Time: Mondays and Wednesdays, 10:00am-11:20am
Location: JHN 026
Instructor: Tadayoshi Kohno (Yoshi) <email@example.com>
Teaching Assistant: Nick Durand <firstname.lastname@example.org>
Course Mailing List (for Announcements): email@example.com
Discussion Board: Piazza Board (access code will be sent via email after first class)
Computer systems play a critical role in modern society. Unfortunately, there exist individuals -- including vandals and professional criminals -- who wish to compromise the security and privacy of these computer systems. Computer security is the discipline dedicated to protecting computer systems and their users from the malicious actions of adversaries. This course is designed to bring participants to the forefront of modern computer security research, thereby giving students the foundations for advancing the state-of-the-art in the field.
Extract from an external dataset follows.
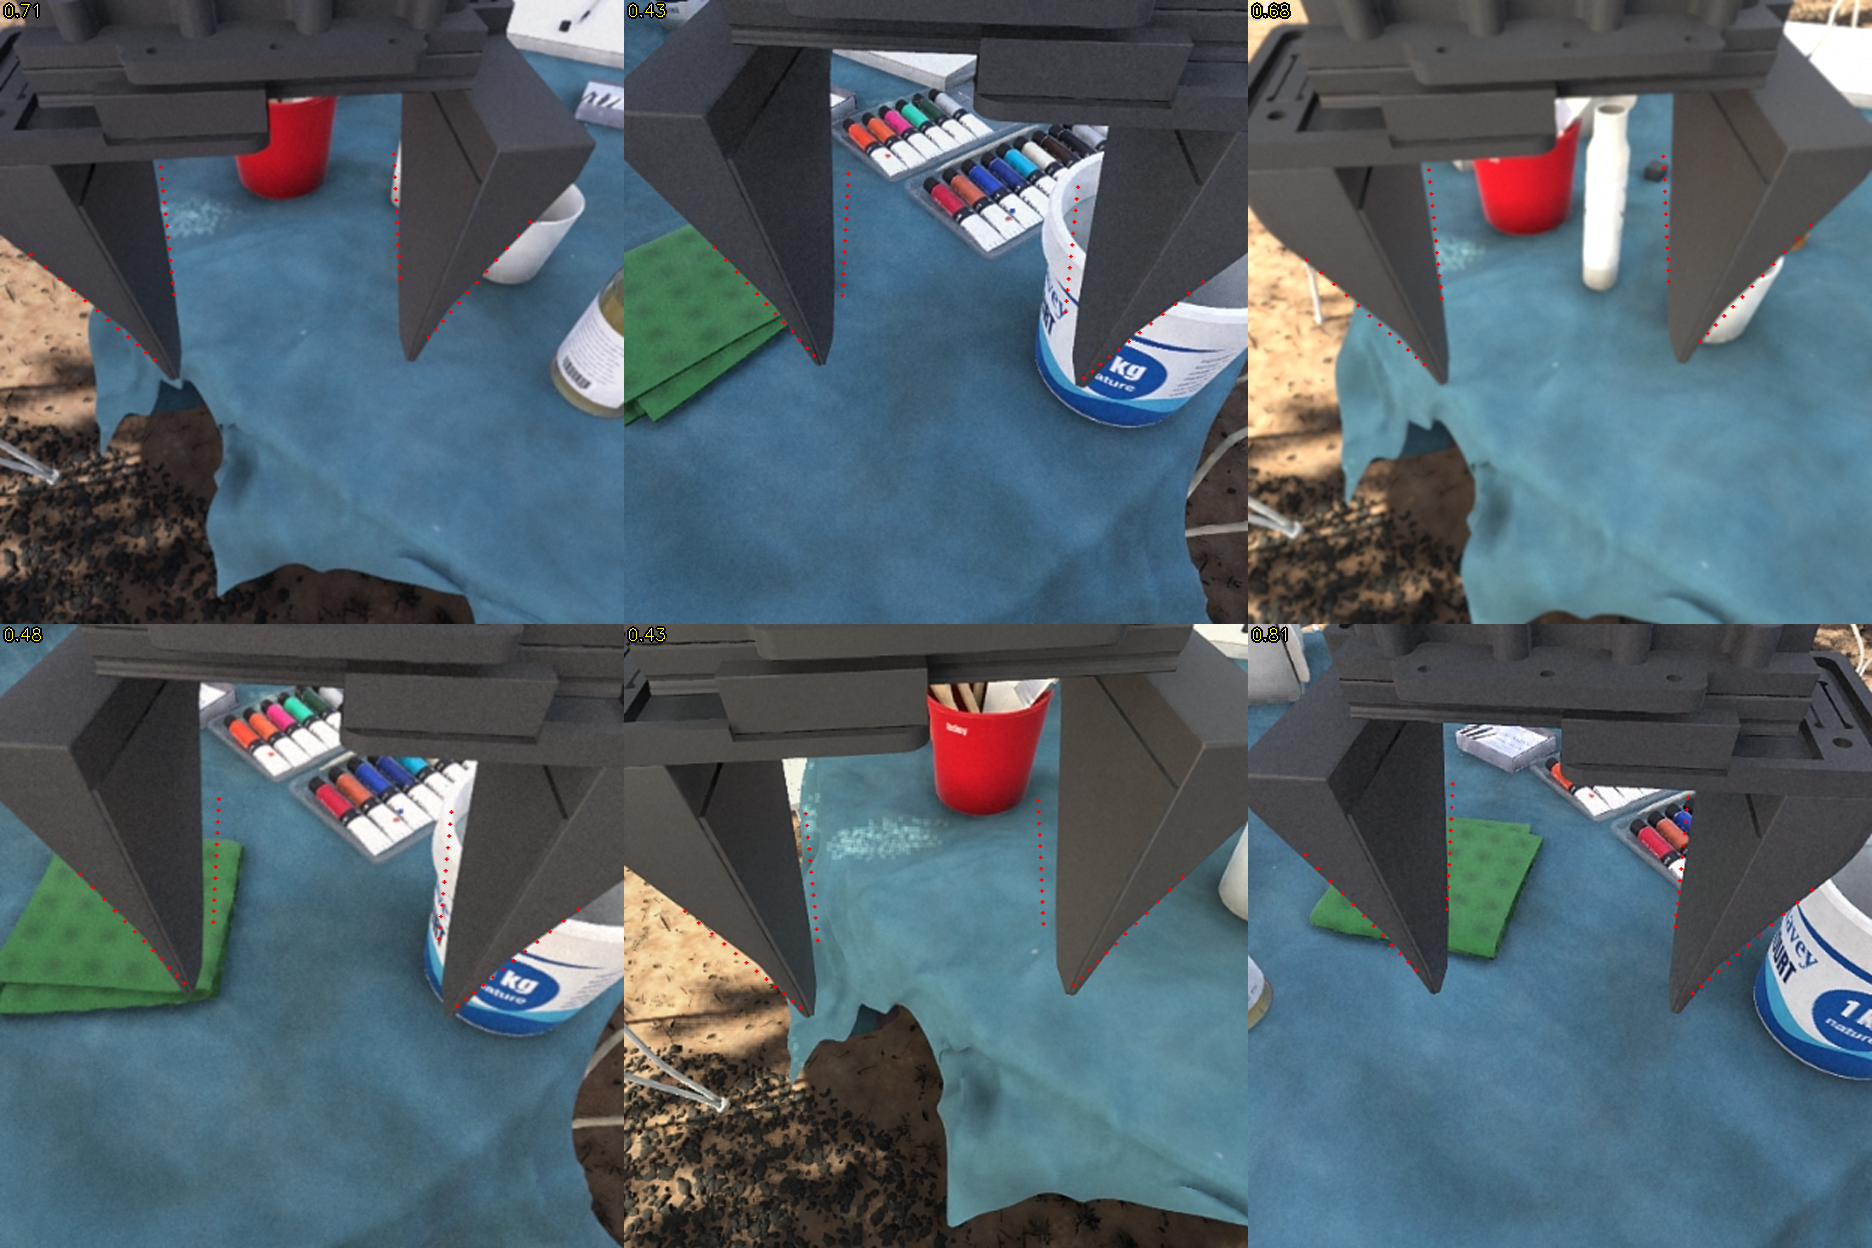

This course also targets individuals in other fields who wish to address security and privacy in their own research.
We begin by defining the field of computer security, introducing key concepts such as adversaries, threat models, risk management, defenses, and deterrents. We then study the central themes of modern computer security research, including: human aspects; attack creation and modeling; attack detection and measurement; cryptography and communications security; system design and implementation; web and smartphone security and privacy; and side channels. Because of its strong research focus, participants in the course will read and discuss research papers, as well as conduct independent research in a topic related to computer security.